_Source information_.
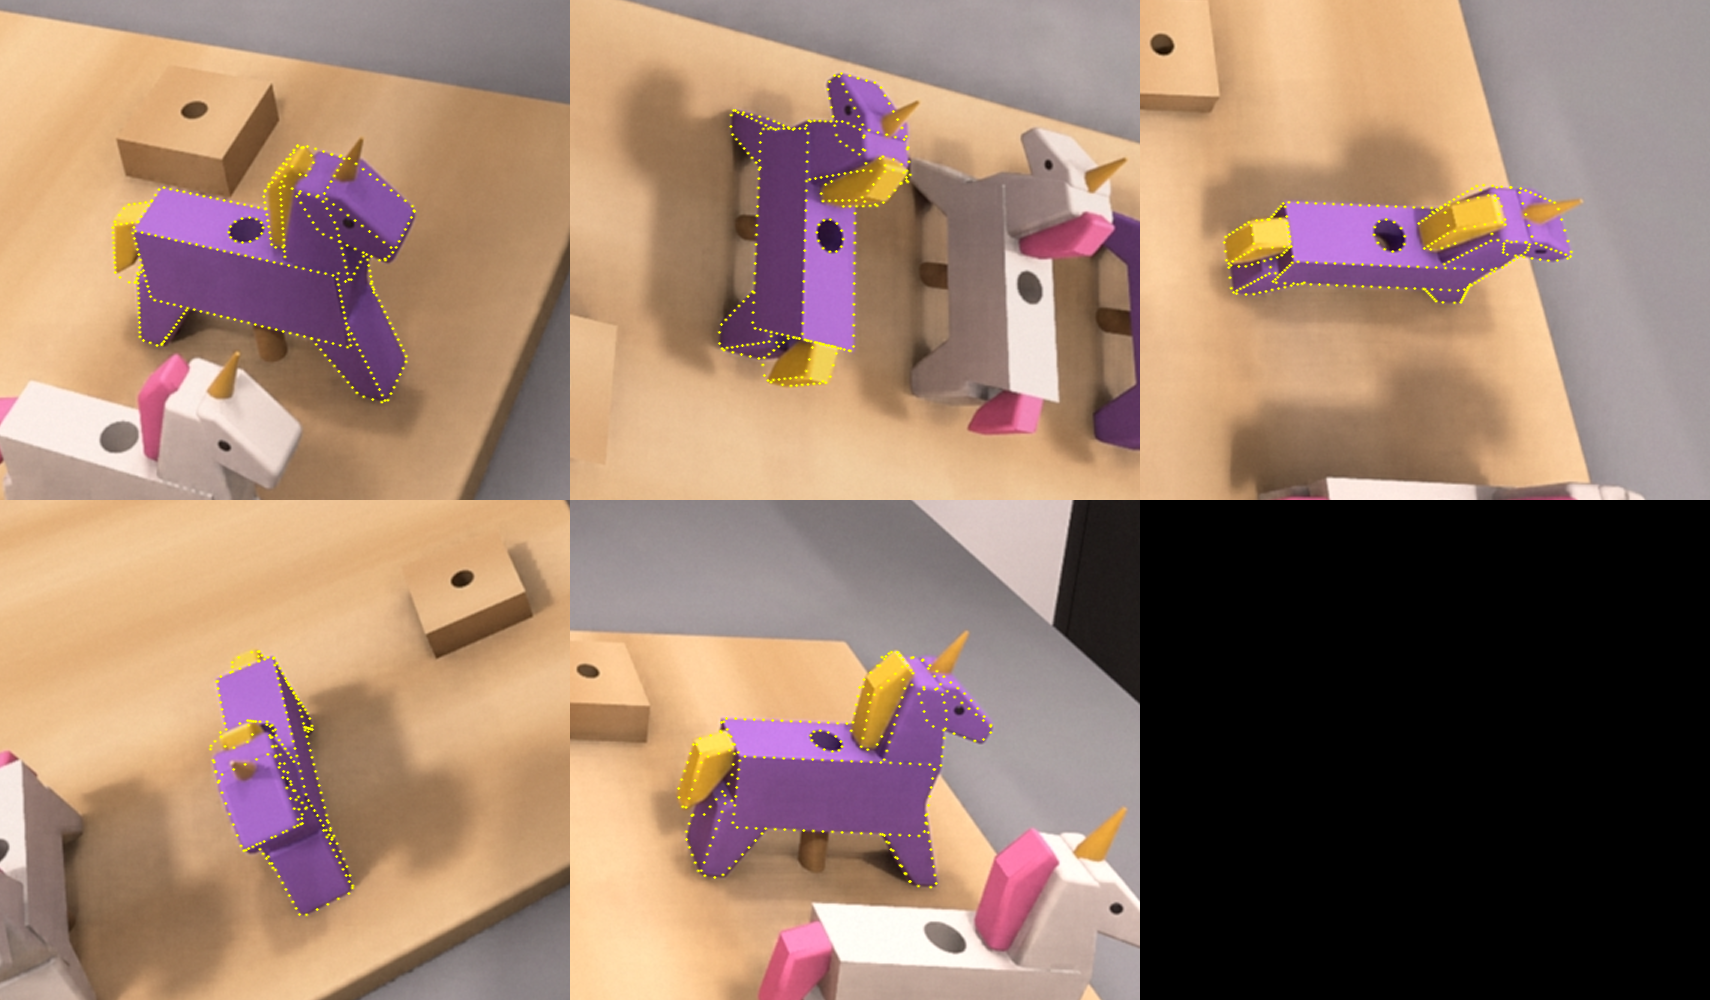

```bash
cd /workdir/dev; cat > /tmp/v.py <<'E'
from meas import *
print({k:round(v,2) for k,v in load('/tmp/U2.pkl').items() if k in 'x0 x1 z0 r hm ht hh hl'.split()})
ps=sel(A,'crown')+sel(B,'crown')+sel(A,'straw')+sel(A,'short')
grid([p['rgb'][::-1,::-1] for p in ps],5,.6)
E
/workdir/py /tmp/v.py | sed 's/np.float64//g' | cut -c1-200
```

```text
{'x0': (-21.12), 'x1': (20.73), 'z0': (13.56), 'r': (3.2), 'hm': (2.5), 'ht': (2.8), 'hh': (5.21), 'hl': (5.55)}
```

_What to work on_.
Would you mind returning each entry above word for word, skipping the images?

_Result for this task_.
```bash
cd /workdir/dev; cat > /tmp/v.py <<'E'
from meas import *
print({k:round(v,2) for k,v in load('/tmp/U2.pkl').items() if k in 'x0 x1 z0 r hm ht hh hl'.split()})
ps=sel(A,'crown')+sel(B,'crown')+sel(A,'straw')+sel(A,'short')
grid([p['rgb'][::-1,::-1] for p in ps],5,.6)
E
/workdir/py /tmp/v.py | sed 's/np.float64//g' | cut -c1-200
```

```text
{'x0': (-21.12), 'x1': (20.73), 'z0': (13.56), 'r': (3.2), 'hm': (2.5), 'ht': (2.8), 'hh': (5.21), 'hl': (5.55)}
```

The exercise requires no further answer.